Here we are yet again. The festive season is upon us. For many it’s a time of excitement and joy. For some it’s a time of stress and anxiety. For most it’s a time of busy schedules and high expectations.
Each year I’d start out with visions of a Norman Rockwell/Martha Stewart event where the entire family gathered around a perfect tree surrounded by just the right gift for each one. The vision would expand to include a perfectly cooked turkey which appeared as if by magic to a perfect Christmas table. Of course these lofty expectations never materialized exactly as imagined, for a variety of reasons.
But then, expectations rarely do perform according to our script and therein lies the folly of expectations. We’ll come back to that later.
It seems that more than at any other time of the year, Christmas offers us the opportunity to see our thinking in action. This is simply because the “volume” can often get turned up on our lives if we let it. This acceleration comes at a time when all of nature is hunkering down, getting quiet.

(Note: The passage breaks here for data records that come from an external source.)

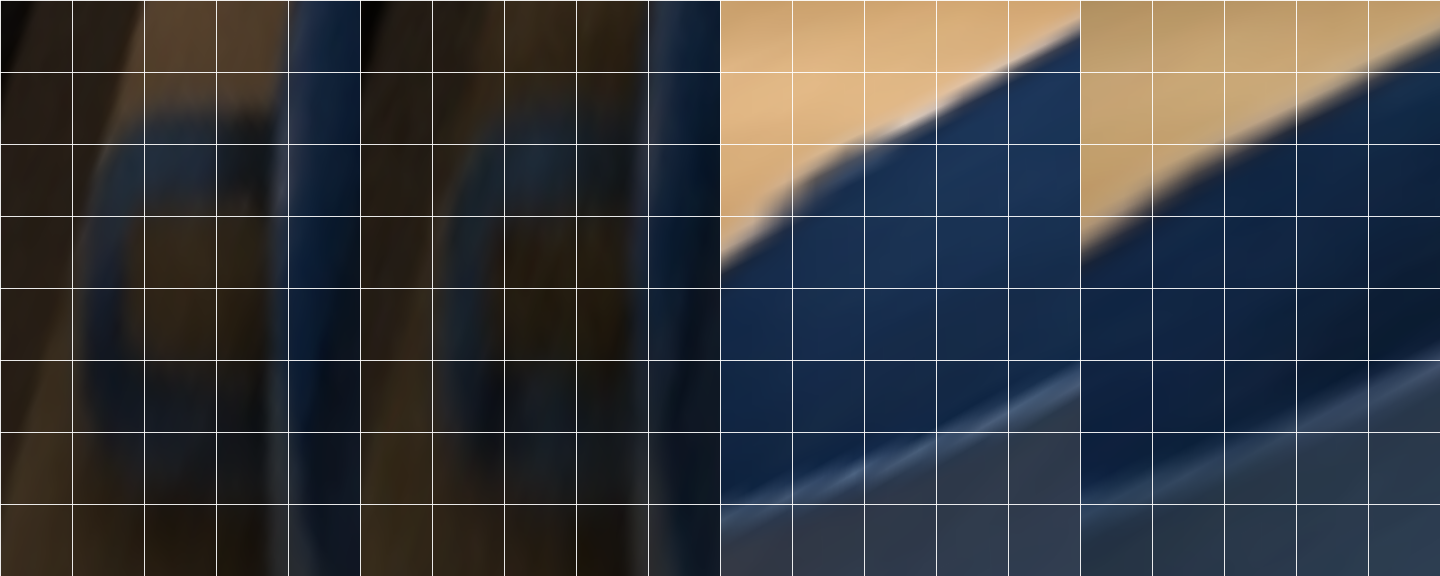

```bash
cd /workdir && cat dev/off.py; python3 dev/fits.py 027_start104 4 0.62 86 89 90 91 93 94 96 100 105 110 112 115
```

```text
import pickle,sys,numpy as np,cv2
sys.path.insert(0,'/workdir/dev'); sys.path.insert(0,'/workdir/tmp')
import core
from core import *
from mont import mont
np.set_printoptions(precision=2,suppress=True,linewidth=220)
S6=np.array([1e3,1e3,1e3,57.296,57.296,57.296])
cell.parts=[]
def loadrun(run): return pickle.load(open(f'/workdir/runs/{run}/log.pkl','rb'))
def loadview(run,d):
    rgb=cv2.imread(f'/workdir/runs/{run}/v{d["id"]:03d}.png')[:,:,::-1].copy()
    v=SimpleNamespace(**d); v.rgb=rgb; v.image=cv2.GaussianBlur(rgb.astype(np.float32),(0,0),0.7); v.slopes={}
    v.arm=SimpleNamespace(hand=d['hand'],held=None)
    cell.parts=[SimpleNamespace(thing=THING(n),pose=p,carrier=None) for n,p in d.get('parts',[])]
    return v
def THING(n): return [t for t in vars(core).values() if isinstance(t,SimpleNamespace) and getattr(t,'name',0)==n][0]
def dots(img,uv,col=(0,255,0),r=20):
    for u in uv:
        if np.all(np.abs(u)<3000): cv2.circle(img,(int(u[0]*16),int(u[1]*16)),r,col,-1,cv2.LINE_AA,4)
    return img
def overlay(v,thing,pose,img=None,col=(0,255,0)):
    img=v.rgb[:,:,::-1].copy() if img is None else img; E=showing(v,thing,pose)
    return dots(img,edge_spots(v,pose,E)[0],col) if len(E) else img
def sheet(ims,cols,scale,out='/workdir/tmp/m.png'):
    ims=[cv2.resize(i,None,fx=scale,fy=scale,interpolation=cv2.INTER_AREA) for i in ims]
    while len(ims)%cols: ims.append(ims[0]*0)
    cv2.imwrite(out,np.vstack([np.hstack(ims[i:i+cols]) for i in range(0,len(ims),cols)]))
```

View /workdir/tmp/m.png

We, on the other hand, appear to be going berserk, spending more, eating more, drinking more than at any other time of the year. All of this madness is also counter to what many of us value in terms of our health and lifestyle, not to mention the growing mistrust of ballooning commercialism disguised as “Christmas giving.”
Over the past several years I’ve watched my own enthusiasm about Christmas wane and my mood change as the actual day approached. Even though I knew (or thought I knew) the inside-out nature of life and that I was creating my own experience of disappointment and even sadness, I was still somehow able to justify it. I even began to expect it. How’s that for nutty thinking? What chance does a good feeling have when we actually expect to be disappointed and sad?
I came across a quote recently that somehow clarified yet another piece of the puzzle; as Keith Blevins states “We’re always feeling our thinking.”
I knew that every thought had a feeling laminated to it and that our feelings were our guide to our state of mind but suddenly I actually saw and experienced myself “feeling my thinking.” How could I possibly expect a different experience while the same old tape was playing. And so here we are with the festive season upon us and this time I get to choose my experience and so do you. I don’t need to get upset with the crazy buying frenzy; I can just choose not to be part of it. I don’t need to have everyone together around the table; I can just love them from afar and cherish the times we are together. I don’t need to eat or drink everything that’s offered to me. I can just decide in the moment if that’s what I want.
So what I want for Christmas this year, for myself and for all of you, is a good feeling. As Sydney Banks says, “It’s only a thought away.”